Kings Centre

Defunct provincial electoral district
- Legislature: Legislative Assembly of New Brunswick
- District created: 1973
- District abolished: 1994
- First contested: 1974
- Last contested: 1991

= Kings Centre (1973–1994 electoral district) =

Defunct provincial electoral district in New Brunswick, Canada

Kings Centre was a provincial electoral district in New Brunswick, Canada. It was created from the multi-member riding of Kings in the 1973 electoral redistribution, and was abolished in the 1994 electoral redistribution.

==Members of the Legislative Assembly==

| Assembly | Years | Member |  | Party |
Riding created from Kings
| 48th | 1974–1978 |  | Harold Fanjoy | Progressive Conservative |
| 49th | 1978–1982 |
| 50th | 1982–1987 |
| 51st | 1987–1991 |  | Kal Seaman | Liberal |
| 52nd | 1991–1995 |  | Georgie Day | Liberal |
Riding dissolved into Grand Bay-Westfield and Hampton-Belleisle

==Election results==

1991 New Brunswick general election
| Party | Candidate | Votes | % | ±% |
|  | Liberal | Georgie Day | 3,011 | 32.04 | -18.92 |
|  | Confederation of Regions | Colby Fraser | 2,882 | 30.67 | – |
|  | Progressive Conservative | Charles Edward Murray | 2,371 | 25.23 | -2.75 |
|  | New Democratic | Marian Jefferies | 1,133 | 12.06 | -3.99 |
| Total valid votes |  |  | 9,397 | 100.0 |
|  | Liberal hold |  | Swing |  | -24.80 |
Confederation of Regions candidate Colby Fraser gained 26.02 percentage points from his performance in 1987 running as an Independent.
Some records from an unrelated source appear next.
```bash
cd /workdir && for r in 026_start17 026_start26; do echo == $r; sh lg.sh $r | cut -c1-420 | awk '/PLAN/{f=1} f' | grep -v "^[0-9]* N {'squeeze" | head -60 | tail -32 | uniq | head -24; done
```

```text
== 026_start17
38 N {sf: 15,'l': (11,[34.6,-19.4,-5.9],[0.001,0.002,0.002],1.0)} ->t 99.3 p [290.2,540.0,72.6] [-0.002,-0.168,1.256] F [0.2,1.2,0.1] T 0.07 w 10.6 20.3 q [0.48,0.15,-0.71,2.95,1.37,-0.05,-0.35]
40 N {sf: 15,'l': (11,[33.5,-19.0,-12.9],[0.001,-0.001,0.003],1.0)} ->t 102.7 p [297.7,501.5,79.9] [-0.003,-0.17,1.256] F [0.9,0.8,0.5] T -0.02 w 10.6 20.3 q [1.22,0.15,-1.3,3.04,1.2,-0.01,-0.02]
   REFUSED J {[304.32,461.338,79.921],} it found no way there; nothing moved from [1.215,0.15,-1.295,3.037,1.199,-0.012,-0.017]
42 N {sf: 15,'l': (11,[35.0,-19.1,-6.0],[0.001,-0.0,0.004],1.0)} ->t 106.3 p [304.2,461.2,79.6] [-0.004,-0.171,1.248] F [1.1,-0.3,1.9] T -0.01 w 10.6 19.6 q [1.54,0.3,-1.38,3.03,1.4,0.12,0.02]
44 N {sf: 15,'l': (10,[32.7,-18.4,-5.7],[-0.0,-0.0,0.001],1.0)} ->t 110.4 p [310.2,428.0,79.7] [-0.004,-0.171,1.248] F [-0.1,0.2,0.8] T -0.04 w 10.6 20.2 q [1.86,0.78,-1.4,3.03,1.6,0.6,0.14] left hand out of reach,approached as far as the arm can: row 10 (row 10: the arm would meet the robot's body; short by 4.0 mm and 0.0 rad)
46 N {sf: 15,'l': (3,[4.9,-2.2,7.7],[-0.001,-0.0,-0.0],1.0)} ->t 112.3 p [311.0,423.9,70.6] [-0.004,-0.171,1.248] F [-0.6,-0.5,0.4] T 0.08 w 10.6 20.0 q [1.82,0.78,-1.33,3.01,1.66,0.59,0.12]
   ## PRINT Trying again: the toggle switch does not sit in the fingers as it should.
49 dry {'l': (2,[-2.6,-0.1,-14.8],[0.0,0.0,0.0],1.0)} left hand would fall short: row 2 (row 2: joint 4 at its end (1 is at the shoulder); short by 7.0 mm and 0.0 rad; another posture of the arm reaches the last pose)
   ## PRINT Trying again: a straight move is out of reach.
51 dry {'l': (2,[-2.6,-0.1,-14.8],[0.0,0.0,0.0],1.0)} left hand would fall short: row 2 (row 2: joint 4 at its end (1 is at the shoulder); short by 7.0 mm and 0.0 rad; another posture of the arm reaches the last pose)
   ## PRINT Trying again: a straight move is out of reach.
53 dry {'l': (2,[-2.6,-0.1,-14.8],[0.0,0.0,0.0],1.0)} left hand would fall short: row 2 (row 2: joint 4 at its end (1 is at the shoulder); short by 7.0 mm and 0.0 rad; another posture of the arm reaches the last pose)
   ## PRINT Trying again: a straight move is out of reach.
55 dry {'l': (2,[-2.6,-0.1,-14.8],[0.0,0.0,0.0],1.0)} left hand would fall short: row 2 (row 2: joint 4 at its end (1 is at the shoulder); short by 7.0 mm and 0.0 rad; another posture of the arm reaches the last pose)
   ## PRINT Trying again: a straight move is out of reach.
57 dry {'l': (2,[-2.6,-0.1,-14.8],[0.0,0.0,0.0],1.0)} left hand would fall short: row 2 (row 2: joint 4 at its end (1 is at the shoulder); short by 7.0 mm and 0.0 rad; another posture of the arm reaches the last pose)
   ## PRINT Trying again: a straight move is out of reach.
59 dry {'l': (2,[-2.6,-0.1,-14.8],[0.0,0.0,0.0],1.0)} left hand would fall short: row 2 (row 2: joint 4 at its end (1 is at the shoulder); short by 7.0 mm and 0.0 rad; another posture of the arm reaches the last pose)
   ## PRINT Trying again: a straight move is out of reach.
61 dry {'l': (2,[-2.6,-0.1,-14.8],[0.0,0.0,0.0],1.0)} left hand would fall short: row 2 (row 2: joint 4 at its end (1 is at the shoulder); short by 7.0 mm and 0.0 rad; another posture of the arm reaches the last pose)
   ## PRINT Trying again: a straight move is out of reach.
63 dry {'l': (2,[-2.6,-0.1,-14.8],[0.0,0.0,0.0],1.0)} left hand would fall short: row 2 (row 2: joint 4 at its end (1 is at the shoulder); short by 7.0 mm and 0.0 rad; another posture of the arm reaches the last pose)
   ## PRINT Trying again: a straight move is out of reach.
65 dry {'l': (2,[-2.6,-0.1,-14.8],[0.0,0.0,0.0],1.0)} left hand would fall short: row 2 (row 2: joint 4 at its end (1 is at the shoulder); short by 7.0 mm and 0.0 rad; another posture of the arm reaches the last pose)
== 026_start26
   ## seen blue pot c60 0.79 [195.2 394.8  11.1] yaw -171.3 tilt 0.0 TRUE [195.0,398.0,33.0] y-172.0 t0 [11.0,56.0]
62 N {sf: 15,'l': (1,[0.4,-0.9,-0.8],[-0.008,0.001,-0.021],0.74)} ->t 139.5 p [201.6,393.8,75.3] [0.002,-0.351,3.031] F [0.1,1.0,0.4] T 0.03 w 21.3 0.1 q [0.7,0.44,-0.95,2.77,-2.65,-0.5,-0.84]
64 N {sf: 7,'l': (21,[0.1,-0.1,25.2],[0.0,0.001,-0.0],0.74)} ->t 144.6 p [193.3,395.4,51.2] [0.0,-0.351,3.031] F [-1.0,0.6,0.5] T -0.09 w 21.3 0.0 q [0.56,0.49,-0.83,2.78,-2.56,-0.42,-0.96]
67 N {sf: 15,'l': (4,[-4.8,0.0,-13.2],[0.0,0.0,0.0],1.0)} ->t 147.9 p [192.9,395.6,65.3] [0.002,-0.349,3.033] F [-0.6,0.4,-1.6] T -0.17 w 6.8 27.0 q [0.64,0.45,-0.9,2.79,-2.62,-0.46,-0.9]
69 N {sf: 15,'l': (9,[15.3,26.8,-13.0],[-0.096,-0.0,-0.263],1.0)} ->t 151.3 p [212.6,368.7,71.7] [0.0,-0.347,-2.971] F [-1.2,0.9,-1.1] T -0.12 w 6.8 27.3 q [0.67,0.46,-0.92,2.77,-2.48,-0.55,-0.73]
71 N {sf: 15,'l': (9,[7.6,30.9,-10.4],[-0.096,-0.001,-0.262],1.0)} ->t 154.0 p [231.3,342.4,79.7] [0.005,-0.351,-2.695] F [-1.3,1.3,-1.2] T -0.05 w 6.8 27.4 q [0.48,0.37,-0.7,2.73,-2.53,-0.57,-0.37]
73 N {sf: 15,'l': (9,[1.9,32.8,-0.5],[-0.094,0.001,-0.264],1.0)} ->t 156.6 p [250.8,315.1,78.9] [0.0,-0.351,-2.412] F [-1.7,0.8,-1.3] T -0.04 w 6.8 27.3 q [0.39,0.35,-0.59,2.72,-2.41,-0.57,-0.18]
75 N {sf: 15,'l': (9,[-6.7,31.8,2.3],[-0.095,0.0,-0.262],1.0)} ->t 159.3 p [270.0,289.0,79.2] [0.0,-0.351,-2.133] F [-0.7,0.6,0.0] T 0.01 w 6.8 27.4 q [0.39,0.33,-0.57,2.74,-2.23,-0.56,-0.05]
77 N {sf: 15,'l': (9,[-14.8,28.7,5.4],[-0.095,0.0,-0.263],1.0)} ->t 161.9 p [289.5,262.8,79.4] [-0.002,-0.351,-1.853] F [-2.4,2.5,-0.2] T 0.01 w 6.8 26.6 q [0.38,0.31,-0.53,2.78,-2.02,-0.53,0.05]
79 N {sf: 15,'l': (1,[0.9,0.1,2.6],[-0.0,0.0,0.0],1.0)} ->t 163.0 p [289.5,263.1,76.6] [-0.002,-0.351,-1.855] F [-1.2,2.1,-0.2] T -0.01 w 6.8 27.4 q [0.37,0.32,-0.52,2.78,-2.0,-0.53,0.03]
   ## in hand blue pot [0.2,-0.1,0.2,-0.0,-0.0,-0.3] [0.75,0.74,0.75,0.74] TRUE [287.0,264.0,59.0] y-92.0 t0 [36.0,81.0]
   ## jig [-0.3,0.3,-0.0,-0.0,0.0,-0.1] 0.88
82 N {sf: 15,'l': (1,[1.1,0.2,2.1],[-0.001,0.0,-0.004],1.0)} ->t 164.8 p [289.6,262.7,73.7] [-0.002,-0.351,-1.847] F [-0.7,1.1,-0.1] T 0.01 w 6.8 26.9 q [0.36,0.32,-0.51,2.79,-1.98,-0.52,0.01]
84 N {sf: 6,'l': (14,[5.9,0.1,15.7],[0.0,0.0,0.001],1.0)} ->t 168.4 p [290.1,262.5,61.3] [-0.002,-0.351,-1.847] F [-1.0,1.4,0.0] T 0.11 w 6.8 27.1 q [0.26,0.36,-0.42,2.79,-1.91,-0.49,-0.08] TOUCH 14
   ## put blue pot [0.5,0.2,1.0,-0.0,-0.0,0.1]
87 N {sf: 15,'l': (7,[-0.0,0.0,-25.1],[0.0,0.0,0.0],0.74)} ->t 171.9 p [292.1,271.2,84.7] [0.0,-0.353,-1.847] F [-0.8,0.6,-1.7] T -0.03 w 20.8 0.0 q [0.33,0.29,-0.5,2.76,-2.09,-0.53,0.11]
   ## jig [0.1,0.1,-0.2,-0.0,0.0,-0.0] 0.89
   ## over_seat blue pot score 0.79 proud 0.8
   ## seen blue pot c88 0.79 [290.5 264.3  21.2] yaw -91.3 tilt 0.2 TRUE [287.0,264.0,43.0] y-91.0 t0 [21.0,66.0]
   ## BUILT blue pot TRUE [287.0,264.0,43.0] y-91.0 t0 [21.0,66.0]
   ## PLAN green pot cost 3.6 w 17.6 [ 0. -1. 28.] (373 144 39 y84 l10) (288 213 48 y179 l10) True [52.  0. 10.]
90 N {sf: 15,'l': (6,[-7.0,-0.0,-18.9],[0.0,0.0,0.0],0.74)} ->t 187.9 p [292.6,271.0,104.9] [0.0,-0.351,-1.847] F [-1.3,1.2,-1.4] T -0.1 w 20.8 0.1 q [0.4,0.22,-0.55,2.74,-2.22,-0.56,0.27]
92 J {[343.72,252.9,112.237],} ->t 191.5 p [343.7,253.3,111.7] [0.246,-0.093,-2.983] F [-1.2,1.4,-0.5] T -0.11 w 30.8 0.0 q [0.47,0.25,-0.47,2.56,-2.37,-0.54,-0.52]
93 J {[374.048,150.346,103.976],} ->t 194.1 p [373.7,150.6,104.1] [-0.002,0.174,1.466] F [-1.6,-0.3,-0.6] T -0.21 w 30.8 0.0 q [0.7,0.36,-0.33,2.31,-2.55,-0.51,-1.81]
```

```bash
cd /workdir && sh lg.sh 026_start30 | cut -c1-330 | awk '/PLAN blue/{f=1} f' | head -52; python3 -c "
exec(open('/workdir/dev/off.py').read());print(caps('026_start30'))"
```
1987 New Brunswick general election
| Party | Candidate | Votes | % | ±% |
|  | Liberal | Dr. Kal Seaman | 4,419 | 50.96 | +21.94 |
|  | Progressive Conservative | Harold Newton Fanjoy | 2,426 | 27.98 | -25.80 |
|  | New Democratic | Marian G. Jefferies | 1,392 | 16.05 | -1.15 |
|  | Independent | Calvert M. "Colby" Fraser | 403 | 4.65 | – |
|  | Independent | Edward Freeman Gaunce | 31 | 0.36 | – |
| Total valid votes |  |  | 8,671 | 100.0 |
|  | Liberal gain from Progressive Conservative |  | Swing |  | +23.87 |

1982 New Brunswick general election
| Party | Candidate | Votes | % | ±% |
|  | Progressive Conservative | Harold Fanjoy | 4,012 | 53.78 | +0.46 |
|  | Liberal | Edward Kelly | 2,165 | 29.02 | -5.56 |
|  | New Democratic | Marian Jefferies | 1,283 | 17.20 | +5.10 |
| Total valid votes |  |  | 7,460 | 100.0 |
|  | Progressive Conservative hold |  | Swing |  | +3.01 |

1978 New Brunswick general election
| Party | Candidate | Votes | % | ±% |
|  | Progressive Conservative | Harold N. Fanjoy | 3,284 | 53.32 | +0.37 |
|  | Liberal | David L. Nice | 2,130 | 34.58 | -6.66 |
|  | New Democratic | R. Harvey Watson | 745 | 12.10 | +8.79 |
| Total valid votes |  |  | 6,159 | 100.0 |
|  | Progressive Conservative hold |  | Swing |  | +3.52 |

1974 New Brunswick general election
| Party | Candidate | Votes | % |
|  | Progressive Conservative | Harold Fanjoy | 2,939 | 52.95 |
|  | Liberal | Murray F. Gault | 2,289 | 41.24 |
|  | New Democratic | Edward F. Gaunce | 184 | 3.31 |
|  | Independent | S. Grant Lyon | 139 | 2.50 |
| Total valid votes |  |  | 5,551 | 100.0 |
The previous multi-member riding of Kings went totally Progressive Conservative in the last election. None of the three incumbents ran in this riding.